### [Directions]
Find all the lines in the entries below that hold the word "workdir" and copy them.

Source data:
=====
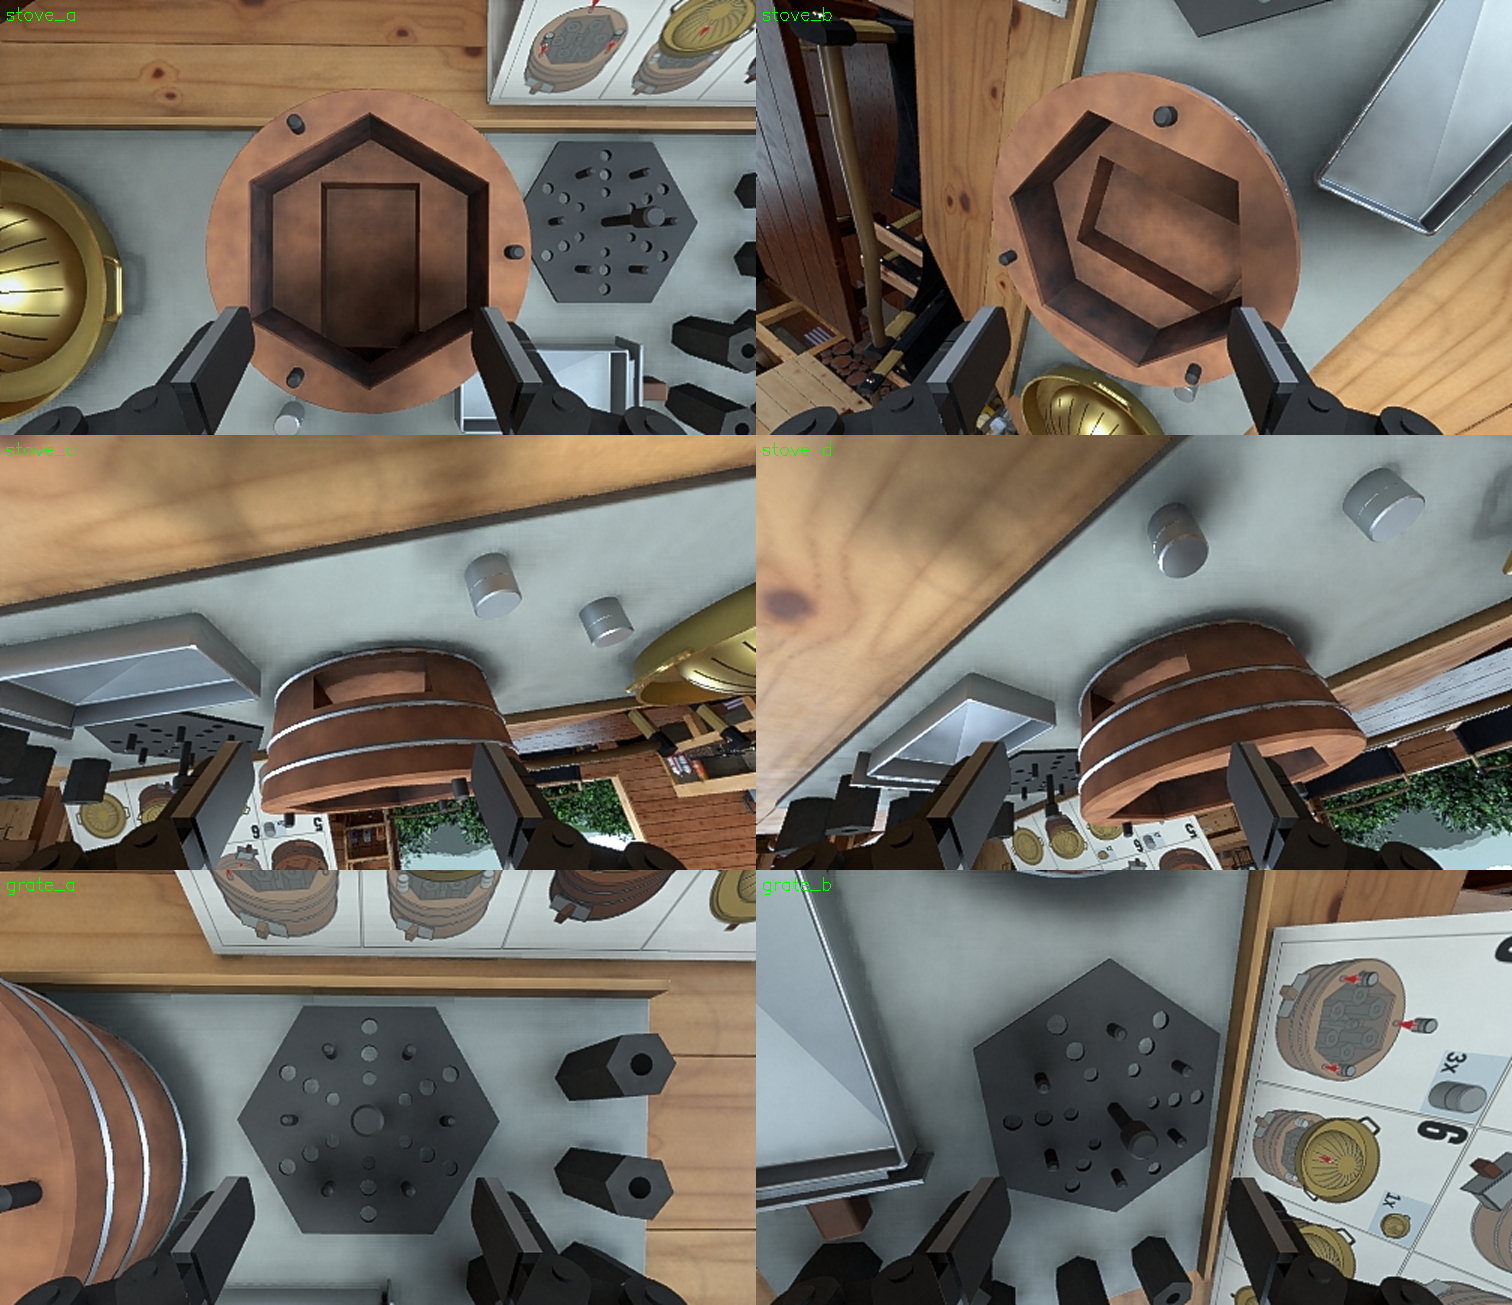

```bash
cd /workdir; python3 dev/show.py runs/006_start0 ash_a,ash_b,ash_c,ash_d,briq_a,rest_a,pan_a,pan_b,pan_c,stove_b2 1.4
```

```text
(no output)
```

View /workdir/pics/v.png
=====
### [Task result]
cd /workdir; python3 dev/show.py runs/006_start0 ash_a,ash_b,ash_c,ash_d,briq_a,rest_a,pan_a,pan_b,pan_c,stove_b2 1.4
View /workdir/pics/v.png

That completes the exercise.